Making Peco c55 electrofrog TO’s DCC friendly: Yes or No?

Ok, here it is: I’ve started to lay track and I am unsure if I should
Continue making my Peco c55 electrofrog TO’s DCC friendly.
Is it really worth the extra time & money? I know that there’re
Advantages to this modification, but since I’m planning on having
32 turnouts on my layout, this would add substantial cost and time.

The reason why I’m asking is that I had some poor electrical connection
With some of the turnouts after mounting the PL10 machines and
Hand throwing the turnouts. The PL10’s somewhat hinder the free movement
Of the throw bar and can prevent good electrical contact of the points, but
Then it’s fine when they’re thrown electrically (good thing having that CDU).
But since I don’t have a control panel yet…

I know that there are 2 schools of thought out there, so I’m looking for a
Yes or No here, so that I can continue with my layout. If the majority
Says “Yes – you better!” or “Na – they’ll work fine out of the box”,
Then I can go on. I’d rather make that determination now, while I’m
Still just pinning the track to the foam.

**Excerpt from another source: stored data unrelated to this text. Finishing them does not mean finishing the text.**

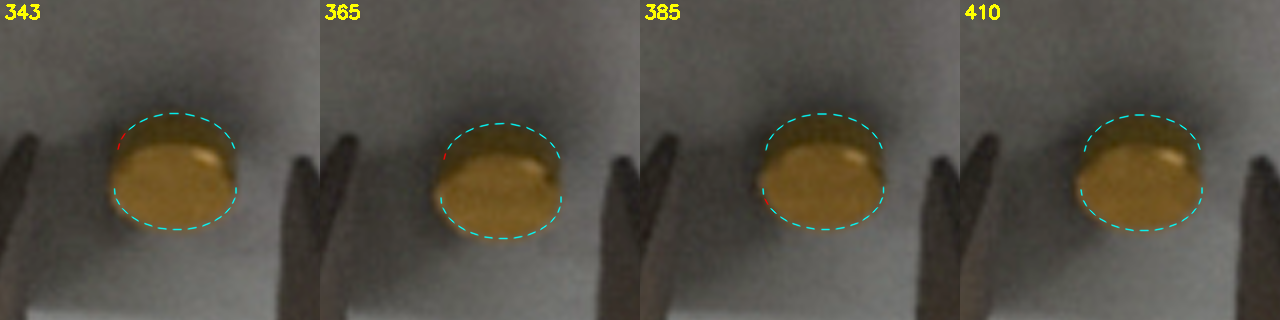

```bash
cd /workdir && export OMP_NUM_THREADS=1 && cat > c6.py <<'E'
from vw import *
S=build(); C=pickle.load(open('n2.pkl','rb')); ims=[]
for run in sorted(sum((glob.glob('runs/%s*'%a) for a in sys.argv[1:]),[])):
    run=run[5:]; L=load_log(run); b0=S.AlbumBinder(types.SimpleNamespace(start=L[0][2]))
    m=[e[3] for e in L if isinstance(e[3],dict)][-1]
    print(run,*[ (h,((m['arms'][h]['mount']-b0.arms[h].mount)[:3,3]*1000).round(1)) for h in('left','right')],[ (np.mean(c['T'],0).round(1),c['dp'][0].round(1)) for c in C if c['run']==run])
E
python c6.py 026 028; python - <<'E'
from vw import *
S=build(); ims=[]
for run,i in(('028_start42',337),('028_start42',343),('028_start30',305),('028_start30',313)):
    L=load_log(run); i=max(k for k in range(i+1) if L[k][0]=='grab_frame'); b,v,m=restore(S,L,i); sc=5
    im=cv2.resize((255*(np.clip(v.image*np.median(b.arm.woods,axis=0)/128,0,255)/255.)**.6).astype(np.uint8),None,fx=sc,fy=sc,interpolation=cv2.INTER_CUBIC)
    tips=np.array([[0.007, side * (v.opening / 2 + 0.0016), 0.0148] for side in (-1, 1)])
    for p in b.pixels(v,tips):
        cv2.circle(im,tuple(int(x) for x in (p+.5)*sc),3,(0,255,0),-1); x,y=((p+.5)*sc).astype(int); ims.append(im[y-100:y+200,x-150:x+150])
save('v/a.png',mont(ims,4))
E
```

I’ve heard both sides already, I just like to get a sense of the most common
Opinion. Knowing you guys, it’ll be 50/50, no? [:D]

Kyle,

For my small switching layout with electrofrogs, I didn’t bother making them DCC friendly, just lots of gaps and feeders. My thinking was that if it ever becomes too unreliable, I’ll rebuild the section … how bad can it be with a half dozen or so turnouts?

For my larger layout, there are many places where replacing or signfiicantly reworking a turnout will have a major effect on a lot of adjoining trackwork. For that reason, I’ll do the work to make nearly all of the PECO turnouts on the larger layout DCC-friendly as they are installed.

You’ll want to consider the environment (how dusty/corrosive), the access for rework/replacement, etc. to decide if it’s more trouble to do them all “rght” at installation or do a few “over” in the future.

If you’re planning to use switch machines anyway in the long term, maybe some temporary electrical wiring to control those would be a better bet than trying to hand-throw the turnouts with the switch machines installed.

Regards,

Byron
http://www.modelrail.us

Before I could give and opinion I would need to know exactly how are you modifying them??? Dead frog? Power routing? etc…

OK…I’ll tell you what I’d do.First,never solder any ends of any TO.The reason for this is that they can be removed easily for replacement and/or service by simply sliding the joiner off them to the adjoining track.

Now,two different ways to do it…first,if you are using “Insulfrog” type TO’s,use metal joiners throughout and do not worry about the DCC friendly question at all.On the other hand,if you are using “Electrofrog” type TO’s,you will need insulating joiners at both ends of the frogs,and then again,everything will be DCC friendly.However,the insulating joiners won’t slide for TO removal,so I take an Exacto blade and carefully cut them out of the way after installation,which leaves a small air gap between nicely aligned tracks.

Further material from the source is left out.